She got up, and washed in cold water, in a queer, old-fashioned china basin painted with flowers. She brushed her shining hair, and dressed, feeling more hopeful every minute.

“One step at a time!” she thought. “The first step was to come here; and the next step—well, I’ll think of it after breakfast. Perhaps Captain Grey will have thought of something.”

But Captain Grey had gone out.

“Jest a few minutes ago,” Mrs. Royce informed her. “He was down real early—around seven, and he waited and waited for you. At half past eight he et, and off he went.”

“Did he say when he’d be back?”

“No,” said Mrs. Royce. “He didn’t say much of anything. He’s a kind of quiet young man, ain’t he? Well, he’d ought to get on with his sister, then.”
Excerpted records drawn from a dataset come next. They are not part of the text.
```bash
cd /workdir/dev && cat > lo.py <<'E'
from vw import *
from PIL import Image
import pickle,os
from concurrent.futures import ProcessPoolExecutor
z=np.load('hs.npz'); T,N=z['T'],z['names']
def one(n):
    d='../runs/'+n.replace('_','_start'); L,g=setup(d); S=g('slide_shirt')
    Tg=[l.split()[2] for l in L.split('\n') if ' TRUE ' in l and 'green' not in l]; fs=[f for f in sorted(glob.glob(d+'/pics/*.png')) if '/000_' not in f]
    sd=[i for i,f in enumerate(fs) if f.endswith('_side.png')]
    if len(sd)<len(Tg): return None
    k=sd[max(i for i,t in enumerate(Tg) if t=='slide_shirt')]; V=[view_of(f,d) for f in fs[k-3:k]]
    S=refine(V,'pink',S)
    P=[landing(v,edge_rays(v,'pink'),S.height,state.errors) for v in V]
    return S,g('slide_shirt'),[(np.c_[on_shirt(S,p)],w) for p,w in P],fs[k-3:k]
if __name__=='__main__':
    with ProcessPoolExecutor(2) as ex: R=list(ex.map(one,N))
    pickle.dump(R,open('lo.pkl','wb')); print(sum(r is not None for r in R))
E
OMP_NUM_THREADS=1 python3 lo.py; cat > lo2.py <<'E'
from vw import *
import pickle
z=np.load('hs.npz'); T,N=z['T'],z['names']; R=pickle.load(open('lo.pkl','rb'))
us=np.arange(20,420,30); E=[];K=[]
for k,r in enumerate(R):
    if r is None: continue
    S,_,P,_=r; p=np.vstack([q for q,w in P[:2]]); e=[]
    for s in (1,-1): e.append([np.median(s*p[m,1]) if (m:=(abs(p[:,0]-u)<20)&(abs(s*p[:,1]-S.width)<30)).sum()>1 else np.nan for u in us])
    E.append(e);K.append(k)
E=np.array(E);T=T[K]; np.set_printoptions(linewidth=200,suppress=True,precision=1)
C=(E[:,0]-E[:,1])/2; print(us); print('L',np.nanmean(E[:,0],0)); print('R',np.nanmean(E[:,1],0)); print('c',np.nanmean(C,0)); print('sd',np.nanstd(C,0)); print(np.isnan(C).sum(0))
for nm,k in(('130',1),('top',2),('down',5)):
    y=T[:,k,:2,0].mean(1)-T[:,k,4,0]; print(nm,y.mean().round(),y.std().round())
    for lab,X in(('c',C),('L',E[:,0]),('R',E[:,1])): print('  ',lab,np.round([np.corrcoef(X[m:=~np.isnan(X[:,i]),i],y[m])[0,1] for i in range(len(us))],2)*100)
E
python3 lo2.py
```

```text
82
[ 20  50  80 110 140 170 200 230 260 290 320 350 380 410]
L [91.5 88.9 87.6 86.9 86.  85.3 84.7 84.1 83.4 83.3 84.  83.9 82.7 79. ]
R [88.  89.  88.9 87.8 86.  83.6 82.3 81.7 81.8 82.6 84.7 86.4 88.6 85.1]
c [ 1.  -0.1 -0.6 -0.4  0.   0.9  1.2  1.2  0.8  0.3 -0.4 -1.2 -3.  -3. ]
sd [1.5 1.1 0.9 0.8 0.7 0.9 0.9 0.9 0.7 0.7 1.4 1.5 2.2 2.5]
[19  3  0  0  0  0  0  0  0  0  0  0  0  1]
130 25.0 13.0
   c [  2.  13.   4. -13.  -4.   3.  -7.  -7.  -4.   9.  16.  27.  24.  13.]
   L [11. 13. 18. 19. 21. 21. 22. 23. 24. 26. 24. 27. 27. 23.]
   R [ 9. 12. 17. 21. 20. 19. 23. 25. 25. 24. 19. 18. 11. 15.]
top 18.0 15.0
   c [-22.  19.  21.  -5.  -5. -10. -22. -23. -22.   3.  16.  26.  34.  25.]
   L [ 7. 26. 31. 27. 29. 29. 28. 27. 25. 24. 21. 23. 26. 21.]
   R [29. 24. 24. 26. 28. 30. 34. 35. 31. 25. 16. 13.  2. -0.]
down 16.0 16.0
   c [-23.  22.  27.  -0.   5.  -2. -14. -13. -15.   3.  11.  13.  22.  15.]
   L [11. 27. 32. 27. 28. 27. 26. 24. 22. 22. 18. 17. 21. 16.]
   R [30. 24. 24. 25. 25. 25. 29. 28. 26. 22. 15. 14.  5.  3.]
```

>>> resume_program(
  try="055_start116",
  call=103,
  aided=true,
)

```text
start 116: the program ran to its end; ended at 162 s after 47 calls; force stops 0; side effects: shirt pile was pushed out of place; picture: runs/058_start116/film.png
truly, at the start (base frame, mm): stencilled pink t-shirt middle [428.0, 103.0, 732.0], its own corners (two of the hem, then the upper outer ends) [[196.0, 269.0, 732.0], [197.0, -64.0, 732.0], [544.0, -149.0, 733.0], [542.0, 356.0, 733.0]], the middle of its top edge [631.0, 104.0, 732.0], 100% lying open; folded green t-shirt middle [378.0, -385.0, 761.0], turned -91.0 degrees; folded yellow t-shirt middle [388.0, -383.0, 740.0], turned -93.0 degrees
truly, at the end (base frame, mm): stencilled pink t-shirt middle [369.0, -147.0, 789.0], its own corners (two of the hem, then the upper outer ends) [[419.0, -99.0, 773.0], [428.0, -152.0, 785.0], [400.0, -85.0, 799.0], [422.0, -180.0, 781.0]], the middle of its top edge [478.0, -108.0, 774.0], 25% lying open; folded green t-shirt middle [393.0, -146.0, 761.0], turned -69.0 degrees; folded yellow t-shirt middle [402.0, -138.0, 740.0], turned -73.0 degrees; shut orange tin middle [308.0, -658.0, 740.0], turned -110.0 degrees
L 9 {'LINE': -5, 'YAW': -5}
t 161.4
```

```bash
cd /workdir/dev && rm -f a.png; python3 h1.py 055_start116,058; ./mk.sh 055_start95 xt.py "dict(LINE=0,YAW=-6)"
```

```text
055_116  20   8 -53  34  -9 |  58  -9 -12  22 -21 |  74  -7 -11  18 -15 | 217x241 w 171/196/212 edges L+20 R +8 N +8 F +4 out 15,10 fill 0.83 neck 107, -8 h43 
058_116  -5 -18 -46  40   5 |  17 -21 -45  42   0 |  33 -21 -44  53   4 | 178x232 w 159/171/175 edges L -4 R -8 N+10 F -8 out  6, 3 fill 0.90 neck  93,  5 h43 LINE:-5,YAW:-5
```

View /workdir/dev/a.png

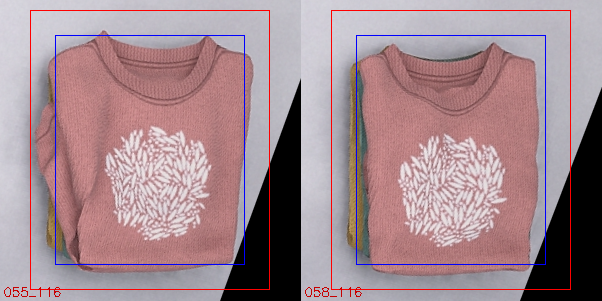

“Is she very quiet?” asked Lexy.

“Quiet!” repeated Mrs. Royce. “Set down an’ begin to eat, Miss Moran. I’ve fixed a real nice tasty breakfast for you, if I do say it as shouldn’t. Corn gems, too. Mis’ Quelton quiet? I should say she was! Quiet as”—she paused—“as the dead,” she went on, and the phrase made an unpleasant impression upon Lexy. “An’ her husband, too. I never saw the like of them. They never come into the village, an’ nobody ever goes out there to the Tower. About twice a week the doctor drives into Lymewell—the town below here—and he buys a lot of food an’ all, an’ he goes home. I can see him out of my front winder, an’ the sight of him, driving along in that black buggy of his—it gives me the shivers!”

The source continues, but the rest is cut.